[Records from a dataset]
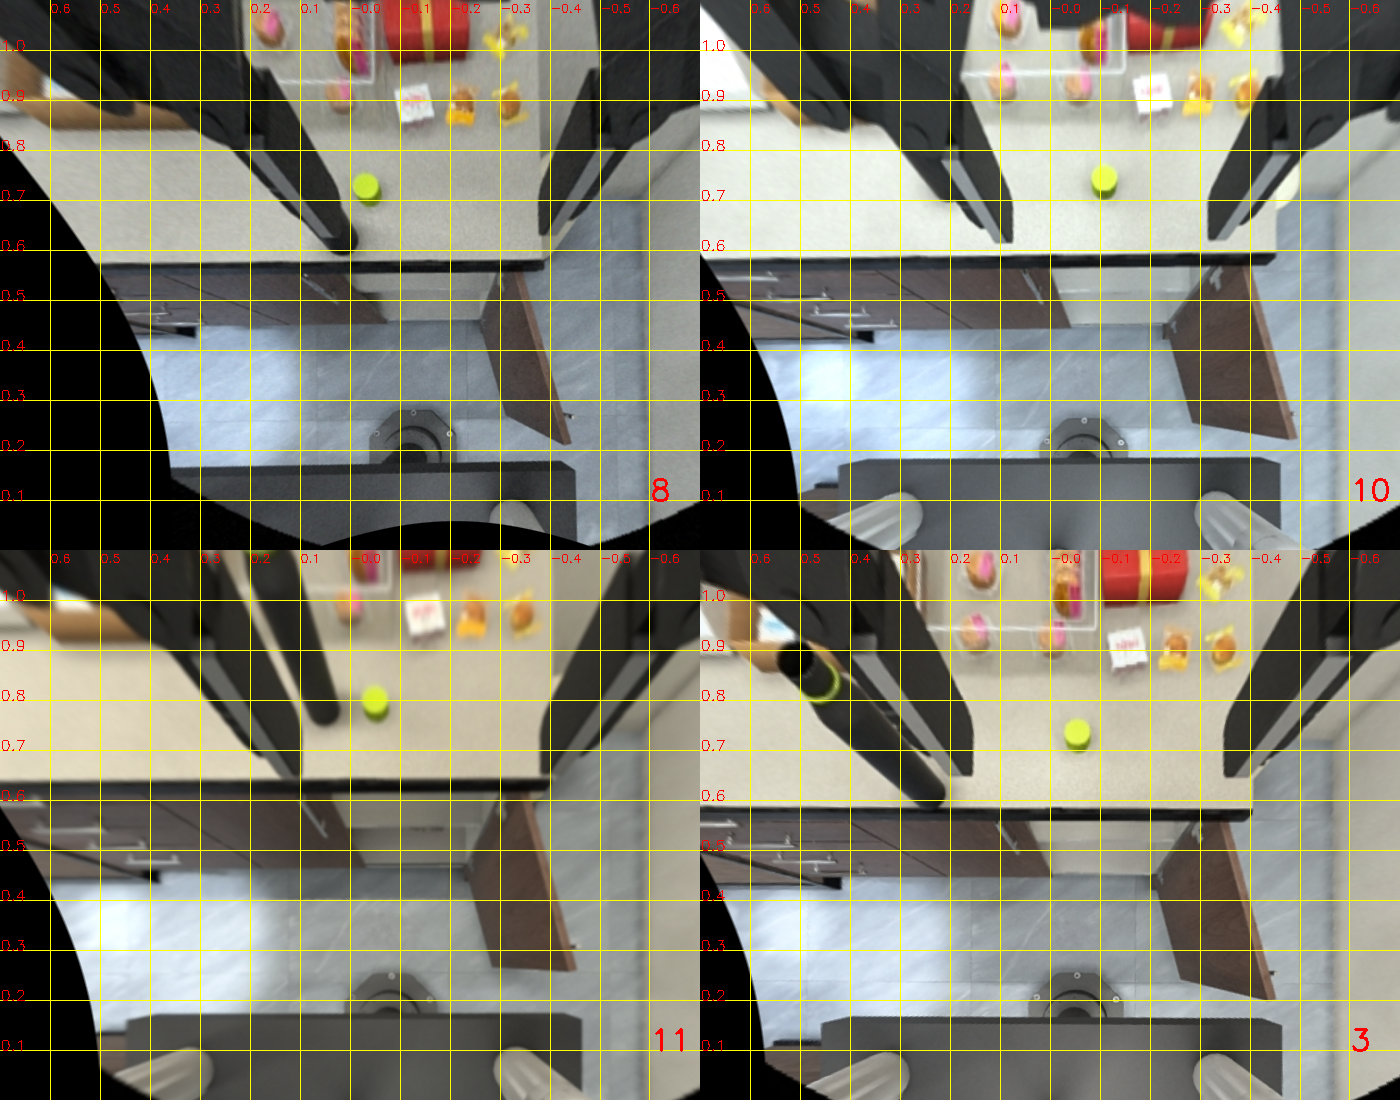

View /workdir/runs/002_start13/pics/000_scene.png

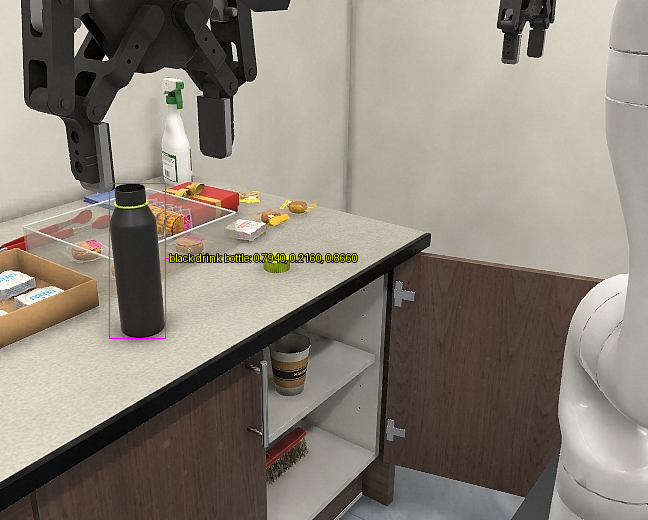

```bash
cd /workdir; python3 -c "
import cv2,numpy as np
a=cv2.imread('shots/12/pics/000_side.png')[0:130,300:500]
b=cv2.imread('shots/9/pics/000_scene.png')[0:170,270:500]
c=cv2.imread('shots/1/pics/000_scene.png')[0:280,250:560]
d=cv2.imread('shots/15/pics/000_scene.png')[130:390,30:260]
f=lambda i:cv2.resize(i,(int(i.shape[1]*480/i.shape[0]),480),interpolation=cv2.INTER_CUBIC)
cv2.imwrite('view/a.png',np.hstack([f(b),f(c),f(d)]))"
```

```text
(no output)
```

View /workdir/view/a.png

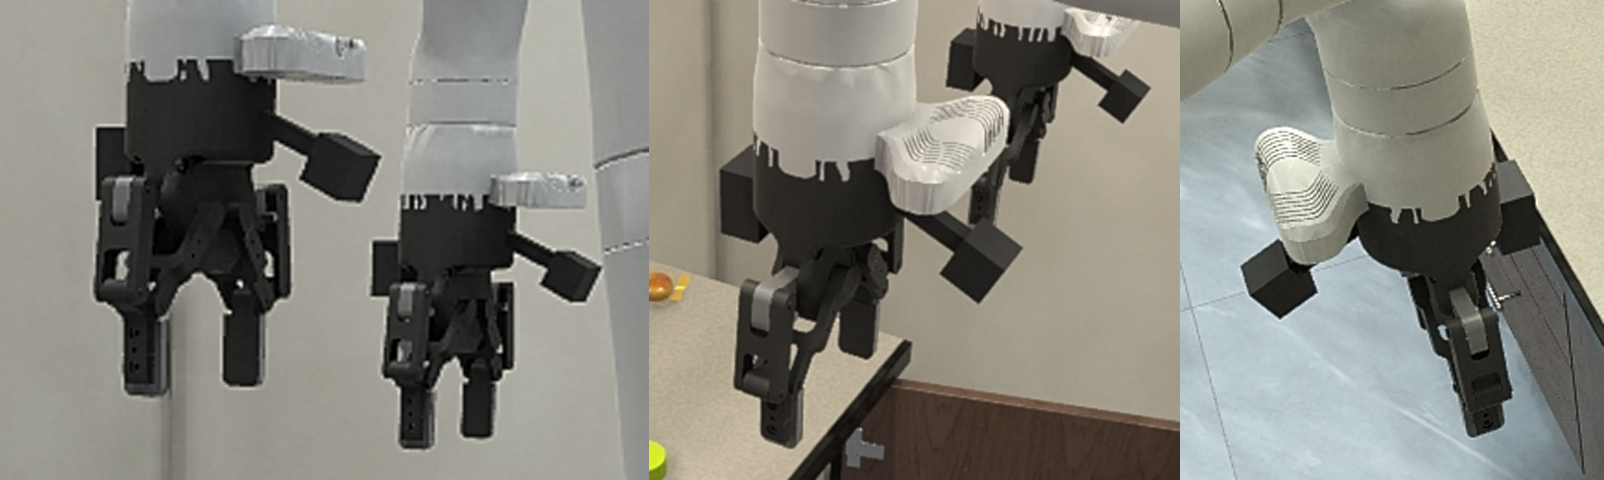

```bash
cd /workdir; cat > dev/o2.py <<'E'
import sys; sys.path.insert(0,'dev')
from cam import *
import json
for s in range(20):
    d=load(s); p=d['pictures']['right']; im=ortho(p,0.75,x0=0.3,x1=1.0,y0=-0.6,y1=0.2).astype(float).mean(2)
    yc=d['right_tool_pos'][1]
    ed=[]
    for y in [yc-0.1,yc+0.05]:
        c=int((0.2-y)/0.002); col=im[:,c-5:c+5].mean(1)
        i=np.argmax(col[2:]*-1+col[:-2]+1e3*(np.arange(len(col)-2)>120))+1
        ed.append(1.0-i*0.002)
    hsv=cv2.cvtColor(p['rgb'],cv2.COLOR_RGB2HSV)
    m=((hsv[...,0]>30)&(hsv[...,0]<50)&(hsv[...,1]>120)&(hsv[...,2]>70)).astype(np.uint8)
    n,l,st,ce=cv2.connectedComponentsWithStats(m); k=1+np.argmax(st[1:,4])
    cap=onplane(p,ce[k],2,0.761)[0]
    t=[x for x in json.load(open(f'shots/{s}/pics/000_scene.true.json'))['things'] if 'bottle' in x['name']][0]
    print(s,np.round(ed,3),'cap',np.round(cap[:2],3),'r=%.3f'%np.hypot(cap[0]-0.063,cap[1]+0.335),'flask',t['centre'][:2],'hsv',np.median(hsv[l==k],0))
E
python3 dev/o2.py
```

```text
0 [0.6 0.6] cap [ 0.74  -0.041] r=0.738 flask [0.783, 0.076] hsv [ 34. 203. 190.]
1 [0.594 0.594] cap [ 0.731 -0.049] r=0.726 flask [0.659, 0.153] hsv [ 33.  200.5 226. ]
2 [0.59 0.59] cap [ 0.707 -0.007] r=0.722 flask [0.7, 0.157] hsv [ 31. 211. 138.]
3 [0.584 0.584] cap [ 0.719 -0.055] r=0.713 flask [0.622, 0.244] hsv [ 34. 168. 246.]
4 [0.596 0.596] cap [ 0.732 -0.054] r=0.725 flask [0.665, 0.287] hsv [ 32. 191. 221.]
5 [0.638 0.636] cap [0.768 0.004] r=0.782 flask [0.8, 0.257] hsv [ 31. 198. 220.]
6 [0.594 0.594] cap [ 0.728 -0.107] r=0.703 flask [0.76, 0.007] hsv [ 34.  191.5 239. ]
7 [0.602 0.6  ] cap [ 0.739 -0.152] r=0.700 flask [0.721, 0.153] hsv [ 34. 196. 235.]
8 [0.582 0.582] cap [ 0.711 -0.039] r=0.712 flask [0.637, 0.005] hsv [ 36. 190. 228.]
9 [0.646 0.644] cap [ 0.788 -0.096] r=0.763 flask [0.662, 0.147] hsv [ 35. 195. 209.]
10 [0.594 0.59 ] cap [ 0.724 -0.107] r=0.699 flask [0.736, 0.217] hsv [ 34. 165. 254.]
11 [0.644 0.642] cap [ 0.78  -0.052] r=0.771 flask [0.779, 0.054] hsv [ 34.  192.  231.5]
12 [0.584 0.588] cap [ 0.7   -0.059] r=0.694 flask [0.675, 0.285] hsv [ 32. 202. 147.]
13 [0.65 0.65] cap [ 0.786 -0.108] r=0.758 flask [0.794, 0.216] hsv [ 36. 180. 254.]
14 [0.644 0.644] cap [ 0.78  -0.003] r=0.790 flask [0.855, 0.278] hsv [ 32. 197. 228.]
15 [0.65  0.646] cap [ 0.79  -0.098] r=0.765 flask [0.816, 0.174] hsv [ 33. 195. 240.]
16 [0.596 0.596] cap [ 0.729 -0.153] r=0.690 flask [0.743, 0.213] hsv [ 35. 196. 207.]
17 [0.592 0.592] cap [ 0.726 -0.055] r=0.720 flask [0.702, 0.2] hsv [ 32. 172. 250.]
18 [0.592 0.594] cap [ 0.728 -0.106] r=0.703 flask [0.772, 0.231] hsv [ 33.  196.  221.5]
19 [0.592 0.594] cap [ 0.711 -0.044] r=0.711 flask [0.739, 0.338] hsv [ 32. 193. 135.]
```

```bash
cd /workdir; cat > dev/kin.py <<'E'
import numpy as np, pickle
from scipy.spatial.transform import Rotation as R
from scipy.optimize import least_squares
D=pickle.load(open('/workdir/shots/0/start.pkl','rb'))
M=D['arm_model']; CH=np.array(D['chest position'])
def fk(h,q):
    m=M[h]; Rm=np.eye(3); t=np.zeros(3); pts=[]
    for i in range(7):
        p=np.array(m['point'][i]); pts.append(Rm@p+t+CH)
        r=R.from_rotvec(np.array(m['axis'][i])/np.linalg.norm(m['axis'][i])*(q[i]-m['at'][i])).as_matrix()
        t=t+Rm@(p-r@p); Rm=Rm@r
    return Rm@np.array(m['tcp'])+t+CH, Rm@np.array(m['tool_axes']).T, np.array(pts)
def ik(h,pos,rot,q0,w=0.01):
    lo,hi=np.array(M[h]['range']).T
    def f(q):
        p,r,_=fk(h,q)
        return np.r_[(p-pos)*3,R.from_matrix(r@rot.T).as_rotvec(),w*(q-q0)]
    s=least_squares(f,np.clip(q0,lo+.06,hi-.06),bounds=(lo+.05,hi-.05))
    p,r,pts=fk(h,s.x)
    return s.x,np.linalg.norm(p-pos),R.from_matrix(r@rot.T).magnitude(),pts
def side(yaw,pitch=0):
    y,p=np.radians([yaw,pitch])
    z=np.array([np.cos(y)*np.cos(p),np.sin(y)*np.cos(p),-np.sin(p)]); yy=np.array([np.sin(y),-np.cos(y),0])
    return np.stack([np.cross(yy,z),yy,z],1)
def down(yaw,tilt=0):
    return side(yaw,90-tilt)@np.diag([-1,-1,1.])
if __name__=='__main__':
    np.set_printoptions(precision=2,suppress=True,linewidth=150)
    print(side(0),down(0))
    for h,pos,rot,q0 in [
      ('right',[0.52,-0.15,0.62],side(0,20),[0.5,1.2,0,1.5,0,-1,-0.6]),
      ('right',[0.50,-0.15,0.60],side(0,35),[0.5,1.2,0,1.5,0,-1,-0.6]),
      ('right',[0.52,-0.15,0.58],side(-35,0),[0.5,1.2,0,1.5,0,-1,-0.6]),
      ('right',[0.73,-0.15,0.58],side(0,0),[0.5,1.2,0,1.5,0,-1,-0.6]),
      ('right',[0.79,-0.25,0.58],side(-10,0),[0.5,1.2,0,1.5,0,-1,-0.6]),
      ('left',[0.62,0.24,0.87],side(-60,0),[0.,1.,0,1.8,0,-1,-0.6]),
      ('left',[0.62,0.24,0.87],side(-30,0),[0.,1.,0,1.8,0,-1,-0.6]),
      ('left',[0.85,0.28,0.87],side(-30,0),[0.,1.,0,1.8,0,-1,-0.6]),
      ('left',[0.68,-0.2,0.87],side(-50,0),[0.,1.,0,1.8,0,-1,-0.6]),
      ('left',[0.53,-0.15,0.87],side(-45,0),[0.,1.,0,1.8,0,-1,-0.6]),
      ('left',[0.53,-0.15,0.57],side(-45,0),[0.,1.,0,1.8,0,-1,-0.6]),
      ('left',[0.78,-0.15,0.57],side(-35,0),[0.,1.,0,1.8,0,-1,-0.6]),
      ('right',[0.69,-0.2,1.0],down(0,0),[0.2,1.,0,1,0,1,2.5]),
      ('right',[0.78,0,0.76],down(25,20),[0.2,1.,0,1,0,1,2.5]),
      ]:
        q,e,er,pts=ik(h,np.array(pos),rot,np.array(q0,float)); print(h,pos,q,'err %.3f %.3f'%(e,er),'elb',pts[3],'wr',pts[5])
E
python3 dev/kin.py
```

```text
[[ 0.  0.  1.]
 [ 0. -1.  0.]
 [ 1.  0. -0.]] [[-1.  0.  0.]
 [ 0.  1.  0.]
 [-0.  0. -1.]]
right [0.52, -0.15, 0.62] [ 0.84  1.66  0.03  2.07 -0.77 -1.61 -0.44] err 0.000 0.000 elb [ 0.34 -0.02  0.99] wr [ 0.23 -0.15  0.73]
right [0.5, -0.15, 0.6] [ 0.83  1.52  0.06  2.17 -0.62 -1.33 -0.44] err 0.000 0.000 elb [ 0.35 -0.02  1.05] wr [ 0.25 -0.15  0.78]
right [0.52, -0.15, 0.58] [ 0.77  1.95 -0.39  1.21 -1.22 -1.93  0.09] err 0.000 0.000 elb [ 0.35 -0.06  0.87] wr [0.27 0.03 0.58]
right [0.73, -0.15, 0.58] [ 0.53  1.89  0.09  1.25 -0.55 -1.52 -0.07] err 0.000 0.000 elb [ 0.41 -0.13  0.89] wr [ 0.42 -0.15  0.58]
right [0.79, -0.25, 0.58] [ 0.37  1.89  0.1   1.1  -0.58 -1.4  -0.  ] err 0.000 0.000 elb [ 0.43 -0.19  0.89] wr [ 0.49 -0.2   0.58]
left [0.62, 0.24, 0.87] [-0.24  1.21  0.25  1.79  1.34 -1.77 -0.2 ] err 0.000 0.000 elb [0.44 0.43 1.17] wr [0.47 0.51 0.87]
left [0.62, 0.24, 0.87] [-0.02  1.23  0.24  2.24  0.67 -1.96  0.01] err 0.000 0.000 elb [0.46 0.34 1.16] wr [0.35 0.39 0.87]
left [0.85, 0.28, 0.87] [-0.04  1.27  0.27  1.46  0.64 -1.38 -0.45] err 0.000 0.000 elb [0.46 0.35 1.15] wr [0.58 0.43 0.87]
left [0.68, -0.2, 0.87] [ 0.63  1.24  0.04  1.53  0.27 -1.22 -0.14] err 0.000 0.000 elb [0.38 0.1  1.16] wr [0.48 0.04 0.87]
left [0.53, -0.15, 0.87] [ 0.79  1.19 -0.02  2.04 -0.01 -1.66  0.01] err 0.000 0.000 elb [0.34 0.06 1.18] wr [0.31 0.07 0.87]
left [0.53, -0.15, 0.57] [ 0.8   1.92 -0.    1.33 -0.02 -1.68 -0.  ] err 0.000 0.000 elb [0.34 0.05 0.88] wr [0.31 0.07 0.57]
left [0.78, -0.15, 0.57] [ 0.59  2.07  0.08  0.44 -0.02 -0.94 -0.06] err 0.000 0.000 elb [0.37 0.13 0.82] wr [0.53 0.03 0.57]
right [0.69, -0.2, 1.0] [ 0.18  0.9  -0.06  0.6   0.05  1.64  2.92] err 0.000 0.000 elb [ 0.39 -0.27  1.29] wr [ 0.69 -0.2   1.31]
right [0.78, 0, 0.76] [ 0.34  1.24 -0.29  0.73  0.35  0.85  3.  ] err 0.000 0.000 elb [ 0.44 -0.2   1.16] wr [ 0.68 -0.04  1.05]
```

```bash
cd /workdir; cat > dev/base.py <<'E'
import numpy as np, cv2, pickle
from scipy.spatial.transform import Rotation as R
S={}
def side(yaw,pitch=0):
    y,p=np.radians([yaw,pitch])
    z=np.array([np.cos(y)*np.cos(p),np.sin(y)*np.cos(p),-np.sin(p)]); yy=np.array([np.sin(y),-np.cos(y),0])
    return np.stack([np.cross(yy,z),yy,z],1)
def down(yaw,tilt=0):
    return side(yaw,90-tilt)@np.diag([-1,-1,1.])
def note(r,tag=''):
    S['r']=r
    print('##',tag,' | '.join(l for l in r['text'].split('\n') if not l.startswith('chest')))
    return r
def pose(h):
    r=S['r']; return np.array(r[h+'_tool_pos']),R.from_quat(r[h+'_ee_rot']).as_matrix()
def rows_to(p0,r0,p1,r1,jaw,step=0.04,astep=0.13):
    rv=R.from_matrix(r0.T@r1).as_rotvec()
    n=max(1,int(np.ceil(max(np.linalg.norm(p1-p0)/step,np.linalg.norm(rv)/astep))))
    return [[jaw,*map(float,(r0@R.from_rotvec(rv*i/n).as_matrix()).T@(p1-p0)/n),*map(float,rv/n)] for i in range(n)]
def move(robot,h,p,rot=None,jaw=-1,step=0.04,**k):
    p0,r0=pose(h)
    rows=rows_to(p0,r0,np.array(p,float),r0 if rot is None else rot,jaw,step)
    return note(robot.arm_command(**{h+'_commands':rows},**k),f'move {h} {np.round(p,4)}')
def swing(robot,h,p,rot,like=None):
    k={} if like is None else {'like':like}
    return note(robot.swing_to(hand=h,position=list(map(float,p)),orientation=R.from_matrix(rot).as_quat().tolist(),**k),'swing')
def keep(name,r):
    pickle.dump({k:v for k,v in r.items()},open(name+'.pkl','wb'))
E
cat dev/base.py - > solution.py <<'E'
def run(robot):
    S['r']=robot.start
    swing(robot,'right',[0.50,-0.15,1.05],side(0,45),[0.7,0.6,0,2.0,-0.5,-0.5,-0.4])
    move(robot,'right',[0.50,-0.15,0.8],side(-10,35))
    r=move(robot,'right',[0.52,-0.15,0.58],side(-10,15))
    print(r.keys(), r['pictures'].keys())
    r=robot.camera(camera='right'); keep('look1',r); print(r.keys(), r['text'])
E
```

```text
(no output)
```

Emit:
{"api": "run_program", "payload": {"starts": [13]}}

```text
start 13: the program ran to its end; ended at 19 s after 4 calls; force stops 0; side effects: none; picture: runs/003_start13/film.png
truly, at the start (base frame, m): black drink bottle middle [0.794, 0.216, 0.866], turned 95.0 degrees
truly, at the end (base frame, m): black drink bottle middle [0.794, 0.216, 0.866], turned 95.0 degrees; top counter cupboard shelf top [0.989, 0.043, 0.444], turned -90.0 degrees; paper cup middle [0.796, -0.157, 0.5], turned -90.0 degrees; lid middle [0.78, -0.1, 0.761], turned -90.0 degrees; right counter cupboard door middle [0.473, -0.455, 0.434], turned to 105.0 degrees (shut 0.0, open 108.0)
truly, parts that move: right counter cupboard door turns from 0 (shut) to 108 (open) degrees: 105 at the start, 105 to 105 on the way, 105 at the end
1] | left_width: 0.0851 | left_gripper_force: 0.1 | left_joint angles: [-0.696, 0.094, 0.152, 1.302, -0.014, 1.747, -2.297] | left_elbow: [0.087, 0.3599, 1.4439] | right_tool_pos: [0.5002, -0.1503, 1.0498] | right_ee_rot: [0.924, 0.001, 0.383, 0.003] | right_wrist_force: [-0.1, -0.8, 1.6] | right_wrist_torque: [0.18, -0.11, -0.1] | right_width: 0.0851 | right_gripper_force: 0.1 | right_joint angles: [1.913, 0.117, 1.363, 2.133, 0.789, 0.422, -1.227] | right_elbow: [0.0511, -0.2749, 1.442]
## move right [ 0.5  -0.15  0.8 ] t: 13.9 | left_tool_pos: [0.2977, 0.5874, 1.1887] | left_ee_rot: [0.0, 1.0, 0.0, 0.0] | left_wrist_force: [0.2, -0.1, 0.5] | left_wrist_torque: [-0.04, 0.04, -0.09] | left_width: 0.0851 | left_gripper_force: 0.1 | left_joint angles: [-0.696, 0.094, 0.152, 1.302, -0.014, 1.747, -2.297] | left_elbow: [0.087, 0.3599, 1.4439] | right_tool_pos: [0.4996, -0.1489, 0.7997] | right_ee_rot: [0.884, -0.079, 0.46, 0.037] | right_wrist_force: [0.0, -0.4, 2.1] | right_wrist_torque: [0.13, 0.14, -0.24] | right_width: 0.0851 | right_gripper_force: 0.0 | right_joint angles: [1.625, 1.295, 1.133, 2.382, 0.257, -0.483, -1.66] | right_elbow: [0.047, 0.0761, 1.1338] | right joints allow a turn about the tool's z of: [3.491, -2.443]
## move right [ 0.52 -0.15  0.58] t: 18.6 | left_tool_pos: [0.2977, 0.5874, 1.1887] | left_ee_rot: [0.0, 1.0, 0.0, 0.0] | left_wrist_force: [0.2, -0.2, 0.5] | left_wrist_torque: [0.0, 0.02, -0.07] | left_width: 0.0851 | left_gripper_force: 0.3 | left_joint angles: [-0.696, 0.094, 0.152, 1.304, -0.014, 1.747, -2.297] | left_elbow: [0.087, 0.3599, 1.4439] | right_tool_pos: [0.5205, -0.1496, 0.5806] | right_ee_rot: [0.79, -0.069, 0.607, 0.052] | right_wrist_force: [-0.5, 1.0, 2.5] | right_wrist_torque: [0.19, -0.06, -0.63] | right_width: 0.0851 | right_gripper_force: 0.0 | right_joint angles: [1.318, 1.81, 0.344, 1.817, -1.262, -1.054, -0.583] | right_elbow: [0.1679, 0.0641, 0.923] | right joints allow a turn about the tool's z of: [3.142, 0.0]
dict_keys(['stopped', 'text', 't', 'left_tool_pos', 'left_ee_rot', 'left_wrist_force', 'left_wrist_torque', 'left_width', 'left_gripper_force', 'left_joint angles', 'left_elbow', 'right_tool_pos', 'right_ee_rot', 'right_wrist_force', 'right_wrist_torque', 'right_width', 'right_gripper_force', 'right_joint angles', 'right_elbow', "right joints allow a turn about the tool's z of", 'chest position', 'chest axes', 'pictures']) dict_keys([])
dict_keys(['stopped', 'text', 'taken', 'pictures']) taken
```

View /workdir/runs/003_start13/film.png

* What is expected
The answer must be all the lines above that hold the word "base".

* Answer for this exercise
cd /workdir; cat > dev/base.py <<'E'
cat dev/base.py - > solution.py <<'E'
truly, at the start (base frame, m): black drink bottle middle [0.794, 0.216, 0.866], turned 95.0 degrees
truly, at the end (base frame, m): black drink bottle middle [0.794, 0.216, 0.866], turned 95.0 degrees; top counter cupboard shelf top [0.989, 0.043, 0.444], turned -90.0 degrees; paper cup middle [0.796, -0.157, 0.5], turned -90.0 degrees; lid middle [0.78, -0.1, 0.761], turned -90.0 degrees; right counter cupboard door middle [0.473, -0.455, 0.434], turned to 105.0 degrees (shut 0.0, open 108.0)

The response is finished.